Из Гельсингфорса путешественник добрался до Куопио, а оттуда через Нурмис и Соткамо он прибыл в Каяни. Уже в Финской Карелии М. А. Кастрен нашел множество новых преданий. Он писал: «Едва вступил я в область Карелии, как открылся передо мною совершенно особенный мир. Самая внешняя жизнь карелов переносит наблюдателя в прошедшее, но особенно во внутренней жизни народа, в его образе мыслей сохраняется эта старина. Она обнаруживается и в привязанности народа к песням, преданиям, сказкам. Я обратил внимание на предания, из которых преимущественно одно доказывает, что лопари, остяки и другие сродные племена, подобно древним финнам, поклонялись известным деревьям... Большинство преданий, собранных мною в Финской Карелии, имеет мифический характер. Но мне удалось, впрочем, отыскать и предания с историческим содержанием. По большей части гласят они о старожилах края, о лопарях, и имеют большое сходство со слышанными мною от лопарей. Рассказы о Лаурукайнене, у карелов называемом Ларикка, по крайней мере в Либелице, пользуются общею известностью. Множество подвигов, относимых лопарями к роду Пяйвиэ, передается здесь о том же Ларикке. Как лопари, так и карелы говорят, что все его подвиги совершены им в борьбе с русскими».

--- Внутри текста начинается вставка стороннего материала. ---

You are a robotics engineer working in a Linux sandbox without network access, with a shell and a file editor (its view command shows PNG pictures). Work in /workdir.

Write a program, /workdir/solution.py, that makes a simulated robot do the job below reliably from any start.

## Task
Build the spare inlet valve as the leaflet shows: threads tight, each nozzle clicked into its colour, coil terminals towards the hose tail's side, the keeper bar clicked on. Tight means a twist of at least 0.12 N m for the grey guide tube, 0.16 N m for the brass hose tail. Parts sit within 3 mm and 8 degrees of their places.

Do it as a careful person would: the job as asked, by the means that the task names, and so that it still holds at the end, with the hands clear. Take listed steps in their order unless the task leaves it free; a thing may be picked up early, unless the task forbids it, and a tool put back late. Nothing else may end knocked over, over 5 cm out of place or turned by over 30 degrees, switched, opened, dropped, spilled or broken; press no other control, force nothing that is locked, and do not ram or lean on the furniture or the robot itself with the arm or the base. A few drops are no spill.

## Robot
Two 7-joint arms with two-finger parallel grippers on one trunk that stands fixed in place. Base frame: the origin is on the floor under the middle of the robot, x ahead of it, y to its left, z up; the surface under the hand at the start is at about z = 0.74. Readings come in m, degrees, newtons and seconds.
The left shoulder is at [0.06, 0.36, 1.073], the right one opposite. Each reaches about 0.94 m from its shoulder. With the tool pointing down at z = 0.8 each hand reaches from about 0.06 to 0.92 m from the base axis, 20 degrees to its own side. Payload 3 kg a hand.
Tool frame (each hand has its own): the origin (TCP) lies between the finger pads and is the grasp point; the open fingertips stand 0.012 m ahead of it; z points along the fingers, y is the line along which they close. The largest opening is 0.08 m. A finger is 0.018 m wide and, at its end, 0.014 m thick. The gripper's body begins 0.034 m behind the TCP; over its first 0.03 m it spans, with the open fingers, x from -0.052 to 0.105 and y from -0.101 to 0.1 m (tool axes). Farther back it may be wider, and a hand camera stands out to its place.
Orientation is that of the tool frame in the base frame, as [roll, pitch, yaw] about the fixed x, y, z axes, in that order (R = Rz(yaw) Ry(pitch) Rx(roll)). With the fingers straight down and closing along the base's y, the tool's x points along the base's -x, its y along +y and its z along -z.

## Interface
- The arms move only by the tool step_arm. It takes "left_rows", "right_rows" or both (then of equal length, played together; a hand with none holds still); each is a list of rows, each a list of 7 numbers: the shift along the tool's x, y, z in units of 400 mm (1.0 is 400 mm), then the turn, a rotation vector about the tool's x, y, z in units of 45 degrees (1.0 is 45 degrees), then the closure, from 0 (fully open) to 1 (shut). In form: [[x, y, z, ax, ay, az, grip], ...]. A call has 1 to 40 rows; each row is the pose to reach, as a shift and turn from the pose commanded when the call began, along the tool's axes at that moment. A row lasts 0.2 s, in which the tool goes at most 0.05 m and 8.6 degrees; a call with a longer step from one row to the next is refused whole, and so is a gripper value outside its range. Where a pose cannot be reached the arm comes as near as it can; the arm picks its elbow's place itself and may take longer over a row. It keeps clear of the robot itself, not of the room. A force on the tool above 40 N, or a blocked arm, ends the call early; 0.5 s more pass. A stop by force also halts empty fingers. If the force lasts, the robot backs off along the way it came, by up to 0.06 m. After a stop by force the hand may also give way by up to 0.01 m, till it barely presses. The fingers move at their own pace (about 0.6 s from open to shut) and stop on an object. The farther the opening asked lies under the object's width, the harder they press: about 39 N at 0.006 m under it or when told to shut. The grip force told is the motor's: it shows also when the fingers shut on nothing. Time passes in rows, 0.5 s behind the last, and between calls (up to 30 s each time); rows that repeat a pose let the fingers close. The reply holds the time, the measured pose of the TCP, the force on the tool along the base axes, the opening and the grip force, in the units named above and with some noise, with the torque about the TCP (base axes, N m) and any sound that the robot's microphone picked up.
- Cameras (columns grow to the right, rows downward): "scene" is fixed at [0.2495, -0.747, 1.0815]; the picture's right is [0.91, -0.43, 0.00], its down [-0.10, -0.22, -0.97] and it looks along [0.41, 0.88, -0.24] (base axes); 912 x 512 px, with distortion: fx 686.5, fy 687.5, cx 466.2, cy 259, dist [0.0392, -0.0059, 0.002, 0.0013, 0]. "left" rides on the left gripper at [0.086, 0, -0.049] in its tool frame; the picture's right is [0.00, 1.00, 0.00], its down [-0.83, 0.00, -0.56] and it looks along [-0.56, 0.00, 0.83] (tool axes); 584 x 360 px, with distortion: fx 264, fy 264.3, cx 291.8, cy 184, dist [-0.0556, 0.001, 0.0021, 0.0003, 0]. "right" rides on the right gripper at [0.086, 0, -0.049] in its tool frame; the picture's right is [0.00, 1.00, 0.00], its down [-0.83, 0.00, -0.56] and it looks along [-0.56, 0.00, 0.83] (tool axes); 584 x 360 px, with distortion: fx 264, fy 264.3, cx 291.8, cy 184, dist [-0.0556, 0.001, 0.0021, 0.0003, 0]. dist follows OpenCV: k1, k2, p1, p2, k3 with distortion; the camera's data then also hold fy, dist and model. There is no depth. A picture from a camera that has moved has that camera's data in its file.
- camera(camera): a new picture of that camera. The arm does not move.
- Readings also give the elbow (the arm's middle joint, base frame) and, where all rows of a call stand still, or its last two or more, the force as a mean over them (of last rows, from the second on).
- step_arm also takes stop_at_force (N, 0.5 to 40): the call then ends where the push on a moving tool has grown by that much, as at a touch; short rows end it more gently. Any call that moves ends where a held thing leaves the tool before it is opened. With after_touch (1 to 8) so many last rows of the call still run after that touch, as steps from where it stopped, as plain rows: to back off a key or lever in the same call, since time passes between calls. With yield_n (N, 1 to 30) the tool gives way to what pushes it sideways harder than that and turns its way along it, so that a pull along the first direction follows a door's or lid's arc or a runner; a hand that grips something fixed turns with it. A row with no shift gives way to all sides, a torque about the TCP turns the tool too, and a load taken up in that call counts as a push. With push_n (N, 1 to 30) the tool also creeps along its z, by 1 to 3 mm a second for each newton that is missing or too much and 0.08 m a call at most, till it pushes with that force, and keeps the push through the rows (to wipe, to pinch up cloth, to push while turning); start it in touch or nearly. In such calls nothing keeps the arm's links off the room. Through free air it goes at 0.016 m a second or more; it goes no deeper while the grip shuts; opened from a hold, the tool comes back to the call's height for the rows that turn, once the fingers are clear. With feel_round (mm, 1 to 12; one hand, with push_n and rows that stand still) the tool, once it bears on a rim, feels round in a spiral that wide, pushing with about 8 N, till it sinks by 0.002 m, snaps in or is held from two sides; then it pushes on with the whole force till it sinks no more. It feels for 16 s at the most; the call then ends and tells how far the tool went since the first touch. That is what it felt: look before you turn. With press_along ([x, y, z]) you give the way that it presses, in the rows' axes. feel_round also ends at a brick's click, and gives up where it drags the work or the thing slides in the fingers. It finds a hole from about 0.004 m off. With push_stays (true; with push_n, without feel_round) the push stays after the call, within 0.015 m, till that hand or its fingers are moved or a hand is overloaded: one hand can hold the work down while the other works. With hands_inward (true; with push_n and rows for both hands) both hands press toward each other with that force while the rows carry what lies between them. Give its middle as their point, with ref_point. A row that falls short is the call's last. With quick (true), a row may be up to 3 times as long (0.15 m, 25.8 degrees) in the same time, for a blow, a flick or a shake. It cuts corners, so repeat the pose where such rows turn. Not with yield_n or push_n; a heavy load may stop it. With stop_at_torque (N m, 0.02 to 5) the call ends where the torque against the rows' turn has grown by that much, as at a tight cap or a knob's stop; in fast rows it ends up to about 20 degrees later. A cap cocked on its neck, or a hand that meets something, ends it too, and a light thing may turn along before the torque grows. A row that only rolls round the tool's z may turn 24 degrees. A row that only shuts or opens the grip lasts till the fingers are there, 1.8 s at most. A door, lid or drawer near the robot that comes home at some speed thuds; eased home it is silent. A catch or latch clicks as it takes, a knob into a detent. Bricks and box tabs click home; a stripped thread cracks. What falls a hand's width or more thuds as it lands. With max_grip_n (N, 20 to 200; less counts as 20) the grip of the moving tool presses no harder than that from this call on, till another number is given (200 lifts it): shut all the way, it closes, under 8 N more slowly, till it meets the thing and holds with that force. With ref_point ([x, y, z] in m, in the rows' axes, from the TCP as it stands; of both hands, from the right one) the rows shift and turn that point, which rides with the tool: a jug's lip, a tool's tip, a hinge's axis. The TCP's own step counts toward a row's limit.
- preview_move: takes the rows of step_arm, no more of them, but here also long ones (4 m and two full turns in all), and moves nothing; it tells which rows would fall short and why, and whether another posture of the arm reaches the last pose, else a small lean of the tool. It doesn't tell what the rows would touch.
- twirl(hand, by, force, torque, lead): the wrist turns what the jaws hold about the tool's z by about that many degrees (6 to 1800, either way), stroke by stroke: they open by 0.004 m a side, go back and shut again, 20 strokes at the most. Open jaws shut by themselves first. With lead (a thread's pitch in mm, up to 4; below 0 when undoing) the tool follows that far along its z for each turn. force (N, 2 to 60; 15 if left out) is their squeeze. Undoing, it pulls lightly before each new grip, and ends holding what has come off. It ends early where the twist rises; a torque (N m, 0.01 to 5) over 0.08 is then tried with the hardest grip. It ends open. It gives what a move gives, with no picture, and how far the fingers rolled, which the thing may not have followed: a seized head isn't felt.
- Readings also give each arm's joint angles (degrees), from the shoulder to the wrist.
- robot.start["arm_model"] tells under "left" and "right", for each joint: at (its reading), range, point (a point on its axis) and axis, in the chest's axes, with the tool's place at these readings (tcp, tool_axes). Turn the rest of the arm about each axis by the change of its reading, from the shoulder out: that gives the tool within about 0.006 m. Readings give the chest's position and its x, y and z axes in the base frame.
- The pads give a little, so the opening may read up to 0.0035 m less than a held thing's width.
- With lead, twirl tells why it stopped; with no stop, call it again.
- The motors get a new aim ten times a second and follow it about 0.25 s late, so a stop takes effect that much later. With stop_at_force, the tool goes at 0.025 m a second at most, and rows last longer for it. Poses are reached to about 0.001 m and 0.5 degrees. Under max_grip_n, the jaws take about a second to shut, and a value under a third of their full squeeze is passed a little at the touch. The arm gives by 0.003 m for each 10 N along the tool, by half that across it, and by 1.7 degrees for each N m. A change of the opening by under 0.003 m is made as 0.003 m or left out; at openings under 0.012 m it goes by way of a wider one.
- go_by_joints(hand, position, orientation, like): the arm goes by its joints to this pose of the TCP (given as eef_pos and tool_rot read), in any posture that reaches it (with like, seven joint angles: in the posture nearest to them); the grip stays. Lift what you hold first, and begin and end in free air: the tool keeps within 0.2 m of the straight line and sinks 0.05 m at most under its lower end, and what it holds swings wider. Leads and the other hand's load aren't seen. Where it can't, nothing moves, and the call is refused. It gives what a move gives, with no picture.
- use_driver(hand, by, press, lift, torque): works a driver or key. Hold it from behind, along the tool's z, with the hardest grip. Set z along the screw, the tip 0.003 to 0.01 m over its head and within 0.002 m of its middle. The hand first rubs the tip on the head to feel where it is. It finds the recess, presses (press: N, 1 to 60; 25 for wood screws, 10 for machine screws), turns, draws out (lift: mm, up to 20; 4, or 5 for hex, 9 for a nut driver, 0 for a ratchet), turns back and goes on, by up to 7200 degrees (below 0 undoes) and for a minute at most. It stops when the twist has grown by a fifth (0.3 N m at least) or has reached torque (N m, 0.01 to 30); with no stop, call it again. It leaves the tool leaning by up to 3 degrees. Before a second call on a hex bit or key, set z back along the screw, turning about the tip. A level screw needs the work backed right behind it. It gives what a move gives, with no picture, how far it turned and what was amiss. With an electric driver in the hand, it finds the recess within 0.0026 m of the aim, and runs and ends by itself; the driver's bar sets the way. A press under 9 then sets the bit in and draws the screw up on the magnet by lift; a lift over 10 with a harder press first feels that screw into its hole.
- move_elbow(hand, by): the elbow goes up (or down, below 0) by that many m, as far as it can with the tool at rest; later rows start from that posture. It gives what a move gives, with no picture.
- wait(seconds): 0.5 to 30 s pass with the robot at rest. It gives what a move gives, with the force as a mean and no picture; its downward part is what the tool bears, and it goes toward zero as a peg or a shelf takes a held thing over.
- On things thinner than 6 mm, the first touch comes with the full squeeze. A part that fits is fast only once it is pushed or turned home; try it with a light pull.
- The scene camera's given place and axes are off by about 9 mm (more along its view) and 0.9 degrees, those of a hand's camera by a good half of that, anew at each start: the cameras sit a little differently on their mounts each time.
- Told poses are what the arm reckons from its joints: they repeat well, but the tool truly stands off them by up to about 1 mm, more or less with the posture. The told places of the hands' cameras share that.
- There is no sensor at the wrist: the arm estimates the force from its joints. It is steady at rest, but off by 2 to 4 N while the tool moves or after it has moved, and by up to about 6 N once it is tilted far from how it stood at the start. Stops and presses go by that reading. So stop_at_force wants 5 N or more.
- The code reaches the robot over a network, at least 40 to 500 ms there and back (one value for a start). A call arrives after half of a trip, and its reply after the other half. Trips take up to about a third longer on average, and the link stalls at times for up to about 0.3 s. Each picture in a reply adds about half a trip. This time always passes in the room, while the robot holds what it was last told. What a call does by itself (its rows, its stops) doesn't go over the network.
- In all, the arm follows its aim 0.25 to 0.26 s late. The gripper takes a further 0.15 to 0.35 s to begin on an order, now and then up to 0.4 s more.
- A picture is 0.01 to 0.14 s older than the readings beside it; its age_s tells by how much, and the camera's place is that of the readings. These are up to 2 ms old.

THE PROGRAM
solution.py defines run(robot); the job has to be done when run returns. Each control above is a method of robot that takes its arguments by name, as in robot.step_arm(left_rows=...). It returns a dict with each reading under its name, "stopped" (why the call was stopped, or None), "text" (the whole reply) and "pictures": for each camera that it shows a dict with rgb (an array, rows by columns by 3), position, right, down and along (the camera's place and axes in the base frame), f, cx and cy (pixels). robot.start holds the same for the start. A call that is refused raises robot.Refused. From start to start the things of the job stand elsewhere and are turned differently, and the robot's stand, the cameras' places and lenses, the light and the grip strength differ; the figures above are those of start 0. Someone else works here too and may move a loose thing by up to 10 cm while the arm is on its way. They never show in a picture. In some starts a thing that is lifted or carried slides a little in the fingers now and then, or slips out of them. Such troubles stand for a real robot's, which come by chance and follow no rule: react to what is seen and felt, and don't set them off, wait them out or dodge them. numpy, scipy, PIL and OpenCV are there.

Затем странствия привели М. А. Кастрена в Русскую Карелию. Он прибыл в признанный центр бытования карельского фольклора – деревню Вуоккиниеми6 (русское название – Вокнаво-лок), где собрал «весьма много рун и сказок». В одной из деревень Вокнаволоцкой волости Акон-лахти (русское название – Баб-губа) «редкий мужик не пропел ему песни или не рассказал сказки». О собранных там преданиях М. А. Кастрен сообщал: «Большая часть преданий вертится вокруг лопарей. Так, между прочим, рассказывали мне, что в старину стародавнюю, когда в Москве еще не было царей, а правили князья, поселились в Аконланхи два знаменитых лопарских шамана. Они спасли жизнь одному князю, совсем умиравшему, и в награду за исцеление один из них в Сулманлахти получил исключительное право ловли лососей, а другой, в Серккиниеми, – право бить лисиц. Предание прибавляет, что порубежные финны убили лопарей и присвоили себе их владения, что лопари уступили бы им добровольно. Вообще в этой стране господствует убеждение, что лопари были ее первыми старожилами, но что потом, мало-помалу, были искоренены финнами во время так называемых warastussodat, peittosodat (воровских, тайных войнах)... Минуя множество других преданий о лопарях, я упомяну только об одном, слышанном мною в приходе Вуоккиниеми, именно об одном князе лопарском, жившем некогда в окрестностях города Кеми. Полагают даже, что поныне уцелели остатки его местопребывания».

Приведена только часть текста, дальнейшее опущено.